Man attempts to use Scott Morrison’s secret portfolios in visa challenge
An Afghan man will be deported after trying to argue former prime minister Scott Morrison’s secret appointment to multiple ministerial portfolios should prevent him being kicked out of Australia.
The man took his case to the Federal Court to challenge the cancellation of his visa by then-home affairs minister Karen Andrews in December 2021.
He argued Andrews wasn’t the relevant minister at the time because Morrison had been sworn into that portfolio six months before her decision was made.
But that argument was rejected on Wednesday by Federal Court Justice John Snaden.
He said it was a matter of notoriety that Morrison and others had been appointed in secret, or at least without public or parliamentary oversight, to various ministries.
Both he and Ben Morton were sworn in as home affairs minister concurrently with Andrews in 2021, he said.
The man argued the same office could be occupied by only one person at a time and as a result Andrews had no authority in the portfolio at the time his partner visa was cancelled by her on character grounds.
But High Court justices have previously said that the appointment of more than one person to a ministry does not go against the Constitution, the judge said.
“There is no constitutional imperative for concluding that the appointments of Morrison or Morton as Minister for Home Affairs brought with it the cessation of Andrews’ tenure,” Justice Snaden said.
He did not accept that when Andrews made the visa cancellation decision she lacked the authority to do so.

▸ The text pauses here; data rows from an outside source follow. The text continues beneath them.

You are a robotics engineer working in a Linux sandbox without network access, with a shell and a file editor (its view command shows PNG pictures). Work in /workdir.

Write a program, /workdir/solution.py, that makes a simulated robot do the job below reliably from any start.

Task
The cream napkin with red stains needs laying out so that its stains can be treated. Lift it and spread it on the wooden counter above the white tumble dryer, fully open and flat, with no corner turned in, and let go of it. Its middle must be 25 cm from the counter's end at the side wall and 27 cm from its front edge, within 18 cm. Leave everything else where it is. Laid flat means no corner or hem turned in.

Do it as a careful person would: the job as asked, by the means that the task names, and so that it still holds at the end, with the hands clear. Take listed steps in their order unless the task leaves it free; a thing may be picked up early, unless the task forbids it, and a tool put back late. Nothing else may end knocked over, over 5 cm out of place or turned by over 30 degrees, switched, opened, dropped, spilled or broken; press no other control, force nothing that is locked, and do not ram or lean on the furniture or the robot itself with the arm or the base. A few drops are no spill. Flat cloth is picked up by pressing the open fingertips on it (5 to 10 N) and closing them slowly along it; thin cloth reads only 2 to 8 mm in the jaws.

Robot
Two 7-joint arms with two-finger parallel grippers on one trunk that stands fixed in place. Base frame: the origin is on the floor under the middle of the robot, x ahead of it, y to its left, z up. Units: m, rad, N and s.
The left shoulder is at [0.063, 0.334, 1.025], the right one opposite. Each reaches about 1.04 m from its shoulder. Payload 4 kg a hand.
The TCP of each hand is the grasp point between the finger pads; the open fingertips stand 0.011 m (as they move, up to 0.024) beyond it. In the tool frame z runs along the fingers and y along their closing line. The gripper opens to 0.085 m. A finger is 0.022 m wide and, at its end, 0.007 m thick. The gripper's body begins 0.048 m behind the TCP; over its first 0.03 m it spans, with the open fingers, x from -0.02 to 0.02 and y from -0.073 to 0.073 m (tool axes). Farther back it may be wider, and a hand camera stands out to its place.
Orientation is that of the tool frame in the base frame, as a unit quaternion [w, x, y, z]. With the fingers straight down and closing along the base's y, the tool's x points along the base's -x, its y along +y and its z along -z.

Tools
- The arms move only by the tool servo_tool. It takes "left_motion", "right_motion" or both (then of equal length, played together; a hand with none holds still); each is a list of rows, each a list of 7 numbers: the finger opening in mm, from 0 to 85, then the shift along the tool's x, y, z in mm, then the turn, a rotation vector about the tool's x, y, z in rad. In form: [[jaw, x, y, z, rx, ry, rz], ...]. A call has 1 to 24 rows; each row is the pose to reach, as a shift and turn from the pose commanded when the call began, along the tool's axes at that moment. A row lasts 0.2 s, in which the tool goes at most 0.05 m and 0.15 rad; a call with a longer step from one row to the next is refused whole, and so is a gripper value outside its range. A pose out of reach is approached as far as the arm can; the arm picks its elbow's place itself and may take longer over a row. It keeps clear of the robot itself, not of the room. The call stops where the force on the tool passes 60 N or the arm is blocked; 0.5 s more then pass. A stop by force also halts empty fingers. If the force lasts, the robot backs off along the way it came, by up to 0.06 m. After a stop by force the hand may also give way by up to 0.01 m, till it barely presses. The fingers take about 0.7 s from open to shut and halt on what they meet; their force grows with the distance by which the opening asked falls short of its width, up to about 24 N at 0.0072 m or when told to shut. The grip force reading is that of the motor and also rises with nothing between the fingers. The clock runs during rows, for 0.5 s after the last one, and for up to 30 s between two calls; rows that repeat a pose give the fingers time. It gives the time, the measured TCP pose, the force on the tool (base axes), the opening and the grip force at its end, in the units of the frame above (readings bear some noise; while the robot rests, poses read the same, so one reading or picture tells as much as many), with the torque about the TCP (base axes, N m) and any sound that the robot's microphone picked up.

The Afghan man also argued that neither Andrews nor the department secretary knew that Morrison had been appointed to the portfolio.
Justice Snaden found there was no evidence to establish that they didn’t know, and there was no proper basis to infer it.
Andrews declined an invitation to concede that neither knew of Morrison’s appointment, he said.
Regardless, Justice Snaden said there was no legal requirement that the minister know or even consider whether others held the same powers.
Morrison became the first former prime minister to be censured by parliament over his secret appointments to multiple ministerial portfolios.
A censure motion passed the House of Representatives 86 votes to 50.
Andrews, who had called for Morrison to resign from parliament, abstained from the vote.